Dementia is not a specific disease.


That's the Americans for you (whoops I forgot there's one or two on here:D

disease
noun
noun: disease; plural noun: diseases; noun: dis-ease; plural noun: dis-eases

a disorder of structure or function in a human, animal, or plant, especially one that produces specific symptoms or that affects a specific location and is not simply a direct result of physical injury.

It actually says "not a specific disease" they're not saying it isn't a disease it can be any one of a number of individual diseases.
K
 

Sue J

Registered User
Dec 9, 2009
8,032
0
I would say that a syndrome is a collection of a number of symptoms and as such can aid diagnosis of a disease.

He has Tourette's means he displays Tourette's syndrome.
She has Korsakoff syndrome means she displays Korsakoff syndrome.j

My wife's consultant gave a diagnosis of LDB but referred to problems - hallucinations, gait, cogwheel joints - as parts of the dementing syndrome. The range of symptoms in the syndrome helped with the diagnosis of LDB.

Just my take, hope I've not added further confusion.

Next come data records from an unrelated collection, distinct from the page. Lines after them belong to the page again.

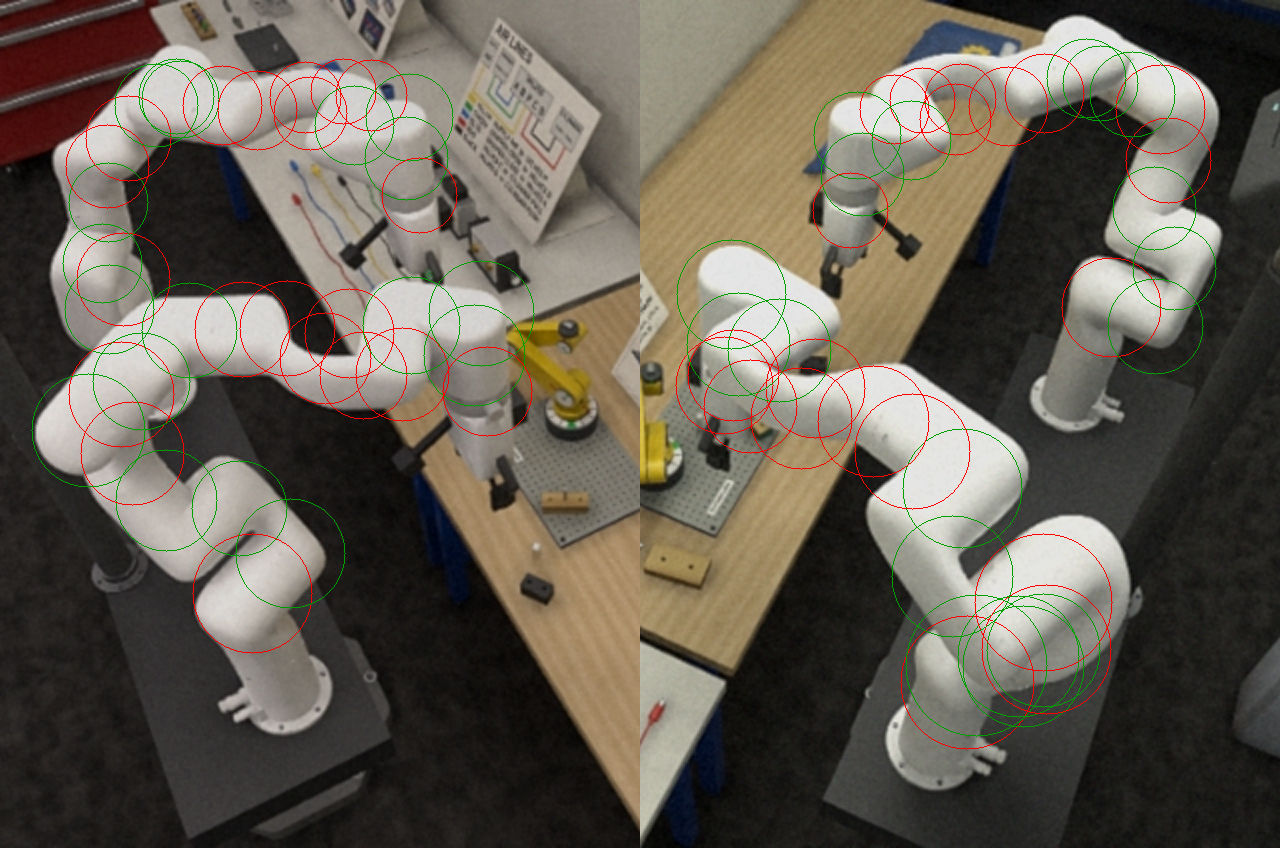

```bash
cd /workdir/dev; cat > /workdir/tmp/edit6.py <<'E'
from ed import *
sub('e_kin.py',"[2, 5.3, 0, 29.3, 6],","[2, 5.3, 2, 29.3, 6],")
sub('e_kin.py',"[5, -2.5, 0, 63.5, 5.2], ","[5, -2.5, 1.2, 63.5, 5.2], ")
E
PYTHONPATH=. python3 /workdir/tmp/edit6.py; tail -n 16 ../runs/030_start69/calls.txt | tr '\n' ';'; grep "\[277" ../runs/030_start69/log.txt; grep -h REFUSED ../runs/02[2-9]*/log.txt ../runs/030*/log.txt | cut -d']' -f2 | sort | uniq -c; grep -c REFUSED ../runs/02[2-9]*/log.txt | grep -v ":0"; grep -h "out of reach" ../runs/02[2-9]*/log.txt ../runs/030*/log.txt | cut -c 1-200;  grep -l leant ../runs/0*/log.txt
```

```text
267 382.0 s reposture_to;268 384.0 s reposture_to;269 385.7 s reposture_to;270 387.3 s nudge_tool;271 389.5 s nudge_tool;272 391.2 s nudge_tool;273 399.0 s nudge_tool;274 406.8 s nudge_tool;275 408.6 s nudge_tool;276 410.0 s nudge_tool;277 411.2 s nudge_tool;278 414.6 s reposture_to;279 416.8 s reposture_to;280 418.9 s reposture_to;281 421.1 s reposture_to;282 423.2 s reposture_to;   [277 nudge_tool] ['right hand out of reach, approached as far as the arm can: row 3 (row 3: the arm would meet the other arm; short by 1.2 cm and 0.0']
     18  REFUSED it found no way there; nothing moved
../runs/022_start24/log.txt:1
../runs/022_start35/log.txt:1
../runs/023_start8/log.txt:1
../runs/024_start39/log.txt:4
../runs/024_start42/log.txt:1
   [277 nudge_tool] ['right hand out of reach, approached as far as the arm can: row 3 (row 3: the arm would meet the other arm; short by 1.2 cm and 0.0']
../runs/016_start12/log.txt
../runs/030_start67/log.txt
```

I understand your take completely Nitram and it makes sense to me. Being able to identify specific symptoms from the syndrome can narrow down the diagnosis and potentially target better treatment approaches.
 

nitram

Registered User
Apr 6, 2011
30,248
0
Bury
"Being able to identify specific symptoms from the syndrome can narrow down the diagnosis and potentially target better treatment approaches."

And symptoms from any comorbidity are not part of the syndrome and are ignored in the diagnosis.